The Inca Empire was a large and economically self-contained polity. Despite the difficulty that many researchers have found in drawing boundaries around world systems (see Chase-Dunn and Hall 1991: 8-15; Hall and Chase-Dunn 1993: 126), the Inca case provides clear-cut boundaries. The Empire eventually stretched from the domains of powerful chiefdoms in modern-day Ecuador to the north, was constrained by the Pacific to the west and the Amazonian lowlands to the east, and reached the Maule river of central Chile in the south (Figure 1). Their interactions with Amazonian and south Andean groups were probably not sustained enough to qualify as world-system interaction following Wilkinson (1987). The Inca were economically self-contained because they did not have to import either essential foodstuffs or minerals. The Inca incorporated any polity that possessed raw materials they desired.

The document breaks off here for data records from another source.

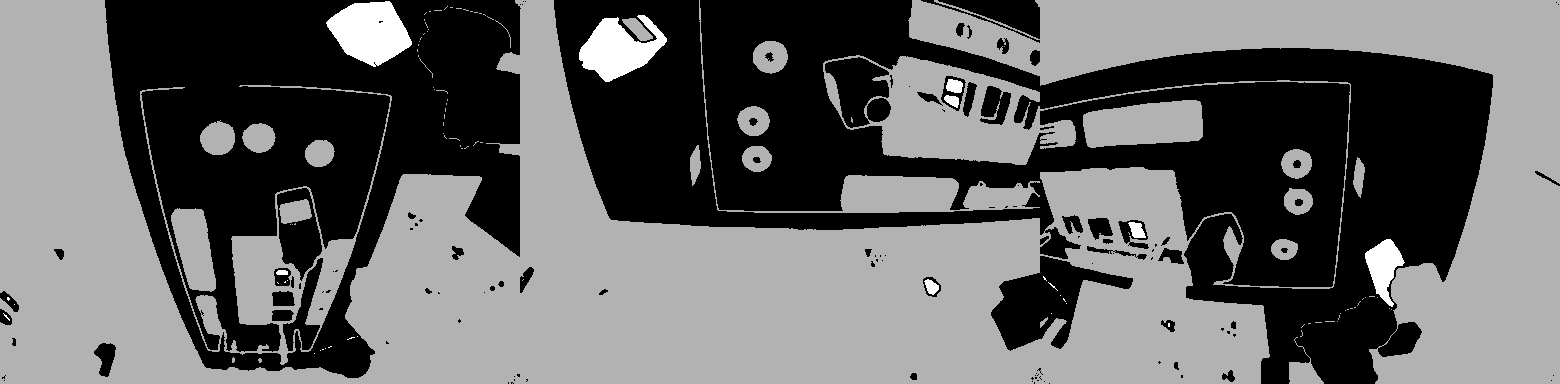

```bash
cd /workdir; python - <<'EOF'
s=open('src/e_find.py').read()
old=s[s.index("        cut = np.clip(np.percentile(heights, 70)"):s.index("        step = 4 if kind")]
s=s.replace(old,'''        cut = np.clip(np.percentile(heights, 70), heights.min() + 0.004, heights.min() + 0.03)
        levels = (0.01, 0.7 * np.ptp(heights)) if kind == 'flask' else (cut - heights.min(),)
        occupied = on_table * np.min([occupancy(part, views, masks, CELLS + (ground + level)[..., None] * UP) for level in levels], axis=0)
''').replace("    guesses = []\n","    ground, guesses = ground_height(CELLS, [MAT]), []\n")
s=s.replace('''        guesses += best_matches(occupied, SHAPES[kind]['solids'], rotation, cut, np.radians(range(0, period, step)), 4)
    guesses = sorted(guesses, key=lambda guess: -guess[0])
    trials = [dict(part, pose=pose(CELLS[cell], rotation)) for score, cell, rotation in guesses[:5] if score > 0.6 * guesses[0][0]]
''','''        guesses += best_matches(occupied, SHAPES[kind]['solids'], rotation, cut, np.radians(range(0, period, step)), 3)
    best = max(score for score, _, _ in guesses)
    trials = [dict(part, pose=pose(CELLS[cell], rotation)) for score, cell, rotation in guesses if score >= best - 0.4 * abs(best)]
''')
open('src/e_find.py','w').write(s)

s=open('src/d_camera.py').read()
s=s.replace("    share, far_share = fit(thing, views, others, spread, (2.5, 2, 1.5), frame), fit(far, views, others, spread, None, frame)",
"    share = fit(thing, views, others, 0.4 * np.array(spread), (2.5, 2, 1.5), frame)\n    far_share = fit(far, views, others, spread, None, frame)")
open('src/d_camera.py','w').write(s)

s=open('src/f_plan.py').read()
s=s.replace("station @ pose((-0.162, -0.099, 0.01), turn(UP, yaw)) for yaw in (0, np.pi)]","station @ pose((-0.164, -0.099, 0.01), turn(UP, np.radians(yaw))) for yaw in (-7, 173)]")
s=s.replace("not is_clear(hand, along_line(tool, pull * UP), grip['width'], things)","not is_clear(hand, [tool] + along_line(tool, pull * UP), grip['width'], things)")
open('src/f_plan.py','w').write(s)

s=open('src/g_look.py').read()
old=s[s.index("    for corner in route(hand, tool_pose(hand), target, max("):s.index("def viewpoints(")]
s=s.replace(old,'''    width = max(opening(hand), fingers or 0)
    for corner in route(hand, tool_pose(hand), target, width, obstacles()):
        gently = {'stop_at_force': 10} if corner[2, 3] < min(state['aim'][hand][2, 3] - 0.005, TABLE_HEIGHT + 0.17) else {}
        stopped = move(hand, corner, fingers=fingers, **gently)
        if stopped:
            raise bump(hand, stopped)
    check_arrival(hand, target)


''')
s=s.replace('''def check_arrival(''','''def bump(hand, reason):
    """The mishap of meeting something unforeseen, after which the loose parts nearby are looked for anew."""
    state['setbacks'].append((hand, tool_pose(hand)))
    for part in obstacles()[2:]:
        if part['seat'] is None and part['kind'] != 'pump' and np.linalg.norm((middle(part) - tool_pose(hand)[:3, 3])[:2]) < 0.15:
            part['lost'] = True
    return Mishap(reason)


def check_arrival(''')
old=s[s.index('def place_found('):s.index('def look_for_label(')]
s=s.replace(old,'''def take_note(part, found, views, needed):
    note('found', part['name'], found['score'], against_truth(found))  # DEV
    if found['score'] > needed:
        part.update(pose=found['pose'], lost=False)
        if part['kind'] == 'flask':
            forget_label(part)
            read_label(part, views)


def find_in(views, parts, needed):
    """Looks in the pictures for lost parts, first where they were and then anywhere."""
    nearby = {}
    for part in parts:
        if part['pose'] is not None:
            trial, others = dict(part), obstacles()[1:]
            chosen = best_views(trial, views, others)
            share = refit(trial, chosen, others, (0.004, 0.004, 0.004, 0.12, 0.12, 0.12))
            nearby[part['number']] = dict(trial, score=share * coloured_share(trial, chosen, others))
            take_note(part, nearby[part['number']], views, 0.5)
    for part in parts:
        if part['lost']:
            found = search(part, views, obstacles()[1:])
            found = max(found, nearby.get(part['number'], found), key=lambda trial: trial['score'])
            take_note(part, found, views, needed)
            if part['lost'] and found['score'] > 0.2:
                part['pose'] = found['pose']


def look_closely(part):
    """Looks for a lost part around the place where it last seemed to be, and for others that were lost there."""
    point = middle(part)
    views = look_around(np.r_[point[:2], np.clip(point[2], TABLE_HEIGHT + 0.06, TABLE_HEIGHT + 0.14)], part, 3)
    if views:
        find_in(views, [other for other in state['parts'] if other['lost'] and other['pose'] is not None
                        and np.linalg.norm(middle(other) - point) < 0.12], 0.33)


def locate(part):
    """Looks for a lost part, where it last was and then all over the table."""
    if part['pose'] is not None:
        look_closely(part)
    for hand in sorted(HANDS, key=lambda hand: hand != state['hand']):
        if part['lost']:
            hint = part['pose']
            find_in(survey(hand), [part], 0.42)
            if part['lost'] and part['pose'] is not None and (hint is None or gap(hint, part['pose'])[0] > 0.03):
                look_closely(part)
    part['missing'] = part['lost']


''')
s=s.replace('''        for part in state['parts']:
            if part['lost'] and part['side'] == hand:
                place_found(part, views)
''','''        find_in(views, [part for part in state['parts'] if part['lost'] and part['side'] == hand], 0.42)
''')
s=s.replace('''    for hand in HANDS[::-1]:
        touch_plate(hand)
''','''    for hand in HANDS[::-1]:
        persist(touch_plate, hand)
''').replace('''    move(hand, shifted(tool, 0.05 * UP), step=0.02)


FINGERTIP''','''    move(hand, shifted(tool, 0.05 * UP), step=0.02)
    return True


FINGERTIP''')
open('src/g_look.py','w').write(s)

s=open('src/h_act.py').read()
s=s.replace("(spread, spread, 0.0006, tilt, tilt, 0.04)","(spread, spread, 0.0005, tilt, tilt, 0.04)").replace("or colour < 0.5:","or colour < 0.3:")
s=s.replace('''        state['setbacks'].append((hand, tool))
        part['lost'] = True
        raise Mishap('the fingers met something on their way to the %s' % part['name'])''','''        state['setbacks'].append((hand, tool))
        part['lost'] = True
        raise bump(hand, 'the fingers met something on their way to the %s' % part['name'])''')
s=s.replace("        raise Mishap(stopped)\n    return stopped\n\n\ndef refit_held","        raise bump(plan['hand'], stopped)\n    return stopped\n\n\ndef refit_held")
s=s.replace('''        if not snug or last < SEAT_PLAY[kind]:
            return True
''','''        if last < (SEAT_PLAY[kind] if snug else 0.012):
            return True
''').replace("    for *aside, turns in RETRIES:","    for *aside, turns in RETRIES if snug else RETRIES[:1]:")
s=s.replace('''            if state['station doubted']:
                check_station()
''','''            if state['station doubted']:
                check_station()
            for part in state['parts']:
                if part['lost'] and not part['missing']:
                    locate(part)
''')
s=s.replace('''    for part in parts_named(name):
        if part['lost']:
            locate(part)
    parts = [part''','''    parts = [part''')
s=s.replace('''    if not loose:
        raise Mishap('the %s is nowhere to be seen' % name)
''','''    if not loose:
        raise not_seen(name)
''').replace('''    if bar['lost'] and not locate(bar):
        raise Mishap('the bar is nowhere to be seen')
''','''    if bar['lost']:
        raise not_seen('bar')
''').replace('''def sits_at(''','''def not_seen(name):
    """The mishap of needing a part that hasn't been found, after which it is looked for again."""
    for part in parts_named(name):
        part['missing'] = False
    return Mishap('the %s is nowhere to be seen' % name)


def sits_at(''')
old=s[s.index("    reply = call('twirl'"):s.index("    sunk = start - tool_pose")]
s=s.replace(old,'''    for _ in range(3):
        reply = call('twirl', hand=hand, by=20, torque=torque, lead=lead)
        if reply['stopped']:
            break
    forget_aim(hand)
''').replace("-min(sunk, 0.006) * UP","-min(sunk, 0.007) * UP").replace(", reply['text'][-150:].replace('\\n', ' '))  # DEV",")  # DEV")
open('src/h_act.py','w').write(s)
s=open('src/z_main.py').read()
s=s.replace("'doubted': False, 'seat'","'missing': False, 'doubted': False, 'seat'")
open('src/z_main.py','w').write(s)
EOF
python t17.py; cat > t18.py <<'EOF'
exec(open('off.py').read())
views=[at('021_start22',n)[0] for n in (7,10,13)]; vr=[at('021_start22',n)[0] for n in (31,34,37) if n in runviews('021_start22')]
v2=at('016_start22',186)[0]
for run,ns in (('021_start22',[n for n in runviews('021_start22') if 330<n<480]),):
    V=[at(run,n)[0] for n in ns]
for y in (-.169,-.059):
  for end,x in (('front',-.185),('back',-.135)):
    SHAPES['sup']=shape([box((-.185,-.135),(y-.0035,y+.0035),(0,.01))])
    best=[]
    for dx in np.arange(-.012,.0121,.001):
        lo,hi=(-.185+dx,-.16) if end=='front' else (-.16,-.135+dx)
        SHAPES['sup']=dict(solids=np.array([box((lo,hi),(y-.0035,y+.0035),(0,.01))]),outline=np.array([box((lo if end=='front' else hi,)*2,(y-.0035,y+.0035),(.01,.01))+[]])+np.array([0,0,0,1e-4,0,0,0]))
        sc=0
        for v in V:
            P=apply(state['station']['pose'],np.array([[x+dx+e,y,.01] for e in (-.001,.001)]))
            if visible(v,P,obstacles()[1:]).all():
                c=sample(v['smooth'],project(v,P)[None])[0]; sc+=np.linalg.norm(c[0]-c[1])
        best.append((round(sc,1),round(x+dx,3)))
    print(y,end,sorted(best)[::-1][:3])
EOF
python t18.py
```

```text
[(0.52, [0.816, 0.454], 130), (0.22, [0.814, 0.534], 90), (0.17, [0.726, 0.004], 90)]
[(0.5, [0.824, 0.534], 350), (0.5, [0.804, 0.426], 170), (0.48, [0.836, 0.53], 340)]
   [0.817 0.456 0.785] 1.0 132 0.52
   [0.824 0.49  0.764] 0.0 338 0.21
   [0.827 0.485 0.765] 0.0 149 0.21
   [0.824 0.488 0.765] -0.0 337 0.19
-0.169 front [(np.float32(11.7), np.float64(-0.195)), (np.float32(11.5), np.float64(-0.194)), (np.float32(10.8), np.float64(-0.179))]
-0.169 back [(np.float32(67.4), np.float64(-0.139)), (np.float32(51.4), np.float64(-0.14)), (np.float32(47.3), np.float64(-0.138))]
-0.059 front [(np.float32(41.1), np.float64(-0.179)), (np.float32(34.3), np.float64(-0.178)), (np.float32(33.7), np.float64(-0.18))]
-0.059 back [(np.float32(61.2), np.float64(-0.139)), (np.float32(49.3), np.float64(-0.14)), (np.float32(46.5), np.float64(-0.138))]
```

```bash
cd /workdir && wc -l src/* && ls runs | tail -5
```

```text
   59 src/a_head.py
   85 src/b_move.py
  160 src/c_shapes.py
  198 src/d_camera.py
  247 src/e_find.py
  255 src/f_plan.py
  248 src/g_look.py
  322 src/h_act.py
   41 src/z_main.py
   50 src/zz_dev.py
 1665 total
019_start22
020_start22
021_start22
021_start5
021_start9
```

For example, Netherly (1988) describes how the Inca took control of the middle Chillón Valley near Lima, Peru, and set up Inca colonies to control the production of coca in this region (Figure 2). The empire had a very distinct geographical core that can be contrasted with more peripheral regions, and also had semi-peripheral states.

Figure 2
Figure 2. Inca Road System, Principle Places, and Locations Mentioned in Text. from Rowe 1946: Map 3; Morris 1988: 238.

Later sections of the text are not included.